Often, the team begins problem solving by brainstorming an exhaustive list of possible factors to consider. Then, the team must decide which ones to pursue first. The probability of the team selecting even one factor correctly the first time, let alone all of them, is quite low. Typically, they pursue a first set of factors, discover they are non-critical, and try again.
通常,项目团队通过头脑风暴,列出一长串可能的原因(因子)。然后,他们必须决定哪些因子作为第一批进行验证。可是第一次选择因子的正确性是很低的。通常情况下,他们验证完第一批因子后发现不是关键因子,又得从下面的因子中选择一批进行验证。如果再不行,再继续。
Eventually, the team discovers a critical factor. Then, they must decide whether to keep searching for other root causes, or to stop work on this problem, declare victory and go on to another problem. The irony in this approach is that while the foundation of Six Sigma is data-based decision making, project teams may make their initial decision – which factors to pursue first – without the benefit of data.
最后,他们找到了一个关键因子。这时他们需要做一个决定,是继续寻找其他的关键因子,还是结束这个问题,宣布胜利。具有讽刺意义的是,六西格玛的决策是基于数据基础的,他们的这个决定并没有有效的数据支持。
An analogy using plain and peanut M&M’s might be helpful. Peanut M&M’s represent the critical factors, while plain M&M’s are the non-critical factors. When a team approaches a new problem, it is like having just one, two or three peanut M&M’s hiding in a candy dish full of plain M&M’s. Brainstorming possible root causes and choosing from the list is like blindly sampling the candies with a spoon. It usually takes several spoonfuls to find one peanut candy, and many more spoonfuls to find them all.

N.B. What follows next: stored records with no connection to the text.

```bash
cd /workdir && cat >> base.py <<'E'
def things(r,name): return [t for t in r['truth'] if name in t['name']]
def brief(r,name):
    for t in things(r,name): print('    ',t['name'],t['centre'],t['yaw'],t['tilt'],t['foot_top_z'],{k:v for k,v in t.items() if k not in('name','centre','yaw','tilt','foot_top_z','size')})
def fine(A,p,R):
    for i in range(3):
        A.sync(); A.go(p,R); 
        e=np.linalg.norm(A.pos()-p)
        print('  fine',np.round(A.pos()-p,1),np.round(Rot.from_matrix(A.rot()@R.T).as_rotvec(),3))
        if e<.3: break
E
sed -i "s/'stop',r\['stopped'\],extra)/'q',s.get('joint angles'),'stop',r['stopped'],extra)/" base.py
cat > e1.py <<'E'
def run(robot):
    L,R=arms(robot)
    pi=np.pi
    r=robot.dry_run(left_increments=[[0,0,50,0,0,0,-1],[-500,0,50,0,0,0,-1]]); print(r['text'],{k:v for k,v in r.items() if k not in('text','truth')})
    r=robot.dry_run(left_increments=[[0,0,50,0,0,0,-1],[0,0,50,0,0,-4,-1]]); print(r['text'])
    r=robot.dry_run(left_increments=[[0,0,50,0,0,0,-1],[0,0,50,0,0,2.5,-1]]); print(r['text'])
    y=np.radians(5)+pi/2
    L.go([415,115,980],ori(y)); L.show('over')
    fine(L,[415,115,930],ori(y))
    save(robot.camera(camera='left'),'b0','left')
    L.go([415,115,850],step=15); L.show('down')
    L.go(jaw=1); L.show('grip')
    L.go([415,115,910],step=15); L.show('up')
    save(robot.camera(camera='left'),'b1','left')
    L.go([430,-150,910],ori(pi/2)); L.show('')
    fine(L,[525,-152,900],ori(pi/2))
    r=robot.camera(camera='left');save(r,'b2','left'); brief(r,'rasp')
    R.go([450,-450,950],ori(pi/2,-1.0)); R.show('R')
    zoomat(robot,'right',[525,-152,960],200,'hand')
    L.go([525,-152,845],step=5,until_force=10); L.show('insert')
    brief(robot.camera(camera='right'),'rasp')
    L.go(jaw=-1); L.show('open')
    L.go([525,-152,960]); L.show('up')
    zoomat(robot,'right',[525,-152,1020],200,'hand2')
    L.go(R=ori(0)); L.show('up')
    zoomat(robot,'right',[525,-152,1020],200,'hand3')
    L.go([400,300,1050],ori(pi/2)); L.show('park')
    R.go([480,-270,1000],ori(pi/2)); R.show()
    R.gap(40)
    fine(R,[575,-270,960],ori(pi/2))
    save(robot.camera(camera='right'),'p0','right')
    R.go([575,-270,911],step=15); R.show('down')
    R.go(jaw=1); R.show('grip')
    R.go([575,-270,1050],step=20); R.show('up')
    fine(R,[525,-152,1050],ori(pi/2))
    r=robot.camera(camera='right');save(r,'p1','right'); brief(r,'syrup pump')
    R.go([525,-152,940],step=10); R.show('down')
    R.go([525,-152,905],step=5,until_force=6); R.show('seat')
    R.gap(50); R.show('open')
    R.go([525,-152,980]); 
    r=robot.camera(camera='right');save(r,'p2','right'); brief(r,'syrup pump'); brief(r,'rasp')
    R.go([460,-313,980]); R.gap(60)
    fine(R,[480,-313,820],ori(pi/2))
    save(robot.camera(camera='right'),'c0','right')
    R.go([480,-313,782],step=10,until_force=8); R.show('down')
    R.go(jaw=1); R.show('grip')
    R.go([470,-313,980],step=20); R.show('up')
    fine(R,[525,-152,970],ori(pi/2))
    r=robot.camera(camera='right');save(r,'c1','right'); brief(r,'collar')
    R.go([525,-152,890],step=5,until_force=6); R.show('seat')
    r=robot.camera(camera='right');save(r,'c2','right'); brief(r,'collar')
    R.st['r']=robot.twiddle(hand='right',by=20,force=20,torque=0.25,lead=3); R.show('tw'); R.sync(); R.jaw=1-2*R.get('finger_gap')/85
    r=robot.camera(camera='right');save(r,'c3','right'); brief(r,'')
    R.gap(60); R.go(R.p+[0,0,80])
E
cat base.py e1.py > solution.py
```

为了更好的说明,我们使用M&M 的花生巧克力举个例子。花生巧克力代表关键因子,普通巧克力代表非关键因子。项目成员需要解决这样一个问题,从装满了普通巧克力的盘子里找出一个,两个或三个花生巧克力。而头脑风暴的结果是这样子的,他们使用一个勺子盲目的从盘子里勺出一些巧克力来寻找花生口味的。通常情况下需要勺几勺才能找到一个,剩下的需要更多勺来寻找。
Introducing the Screening Tools
In the ideal situation, the team would immediately know which factors are critical and which are not, so they could ignore all the non-critical factors and simply pursue the critical ones.
引入筛选工具
理想情况下,项目成员能立即知道哪些是关键因子,哪些不是。所以他们能忽略掉所有其他的非关键因子,只是简单地追踪关键因子。
In the M&M’s analogy, practitioners can do this with a candy dish that has a slotted opening in one side. The opening is taller than the plain M&M’s, but thinner than the peanut candies. By tipping the dish, all the plain candies slide out through the slot, leaving only the few peanut M&Ms behind. This example is analogous to adding Shainin’s screening tools to Six Sigma.
在M&M的巧克力例子里,项目成员可以做一个盘子,一个开口的盘子。这个开口比普通巧克力大,但比花生巧克力小。通过倾斜盘子,普通巧克力会滑出开口,只留下花生巧克力。六西格玛里加入的筛选工具就类似于这个盘子的开口。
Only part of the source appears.